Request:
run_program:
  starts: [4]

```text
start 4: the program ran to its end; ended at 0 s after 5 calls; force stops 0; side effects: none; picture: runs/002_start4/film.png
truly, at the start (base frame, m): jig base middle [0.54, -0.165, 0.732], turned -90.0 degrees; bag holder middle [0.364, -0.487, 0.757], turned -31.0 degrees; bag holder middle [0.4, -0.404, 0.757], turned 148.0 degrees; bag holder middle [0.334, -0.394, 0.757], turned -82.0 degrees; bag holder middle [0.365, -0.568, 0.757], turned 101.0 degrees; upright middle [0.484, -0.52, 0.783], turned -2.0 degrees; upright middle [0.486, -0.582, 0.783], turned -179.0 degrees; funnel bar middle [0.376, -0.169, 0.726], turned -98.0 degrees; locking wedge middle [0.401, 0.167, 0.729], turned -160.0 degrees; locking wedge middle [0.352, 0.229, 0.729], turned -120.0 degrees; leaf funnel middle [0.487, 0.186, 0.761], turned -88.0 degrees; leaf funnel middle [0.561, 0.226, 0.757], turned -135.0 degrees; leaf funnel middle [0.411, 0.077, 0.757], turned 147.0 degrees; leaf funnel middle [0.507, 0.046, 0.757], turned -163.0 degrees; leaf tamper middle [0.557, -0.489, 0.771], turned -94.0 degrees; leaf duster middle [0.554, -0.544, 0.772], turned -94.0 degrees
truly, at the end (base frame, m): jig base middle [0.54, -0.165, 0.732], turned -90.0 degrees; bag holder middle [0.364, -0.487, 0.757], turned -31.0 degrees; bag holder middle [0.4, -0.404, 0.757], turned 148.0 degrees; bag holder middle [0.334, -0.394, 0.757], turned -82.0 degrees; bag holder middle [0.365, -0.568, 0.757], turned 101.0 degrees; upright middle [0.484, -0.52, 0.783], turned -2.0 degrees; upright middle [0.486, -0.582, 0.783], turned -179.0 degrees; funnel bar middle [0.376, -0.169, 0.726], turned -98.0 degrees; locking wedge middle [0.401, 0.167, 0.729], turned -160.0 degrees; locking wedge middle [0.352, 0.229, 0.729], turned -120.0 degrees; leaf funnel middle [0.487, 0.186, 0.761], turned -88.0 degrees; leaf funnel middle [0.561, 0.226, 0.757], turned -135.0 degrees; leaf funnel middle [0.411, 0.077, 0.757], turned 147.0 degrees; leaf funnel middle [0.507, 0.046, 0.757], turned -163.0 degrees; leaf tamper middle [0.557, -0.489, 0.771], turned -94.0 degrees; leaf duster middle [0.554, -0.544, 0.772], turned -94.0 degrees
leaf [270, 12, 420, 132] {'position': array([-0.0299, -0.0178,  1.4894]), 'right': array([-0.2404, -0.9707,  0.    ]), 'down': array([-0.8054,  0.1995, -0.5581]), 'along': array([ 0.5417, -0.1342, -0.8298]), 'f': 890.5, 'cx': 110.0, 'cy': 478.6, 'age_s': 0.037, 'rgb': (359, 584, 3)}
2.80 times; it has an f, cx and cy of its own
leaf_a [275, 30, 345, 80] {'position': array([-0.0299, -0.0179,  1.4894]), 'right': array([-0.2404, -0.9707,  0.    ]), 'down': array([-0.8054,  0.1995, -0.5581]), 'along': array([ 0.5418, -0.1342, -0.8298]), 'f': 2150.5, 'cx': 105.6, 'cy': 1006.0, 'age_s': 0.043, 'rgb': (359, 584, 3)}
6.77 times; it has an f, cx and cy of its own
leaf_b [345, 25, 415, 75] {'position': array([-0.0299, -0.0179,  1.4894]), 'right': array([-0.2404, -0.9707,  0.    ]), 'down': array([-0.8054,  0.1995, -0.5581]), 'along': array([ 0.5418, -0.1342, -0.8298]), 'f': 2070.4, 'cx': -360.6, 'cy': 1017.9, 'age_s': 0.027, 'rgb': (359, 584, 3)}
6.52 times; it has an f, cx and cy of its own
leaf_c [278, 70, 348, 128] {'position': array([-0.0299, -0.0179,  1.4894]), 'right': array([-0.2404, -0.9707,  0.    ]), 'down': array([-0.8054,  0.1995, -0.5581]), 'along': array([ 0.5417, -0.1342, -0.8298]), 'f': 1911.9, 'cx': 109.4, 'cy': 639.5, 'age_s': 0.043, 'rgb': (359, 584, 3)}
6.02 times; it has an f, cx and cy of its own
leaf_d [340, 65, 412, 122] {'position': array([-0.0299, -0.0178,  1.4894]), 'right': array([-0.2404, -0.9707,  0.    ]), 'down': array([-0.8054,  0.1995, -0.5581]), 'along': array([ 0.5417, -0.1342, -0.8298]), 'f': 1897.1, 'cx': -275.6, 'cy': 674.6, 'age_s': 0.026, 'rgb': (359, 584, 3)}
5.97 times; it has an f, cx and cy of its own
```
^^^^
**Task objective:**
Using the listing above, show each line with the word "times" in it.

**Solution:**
2.80 times; it has an f, cx and cy of its own
6.77 times; it has an f, cx and cy of its own
6.52 times; it has an f, cx and cy of its own
6.02 times; it has an f, cx and cy of its own
5.97 times; it has an f, cx and cy of its own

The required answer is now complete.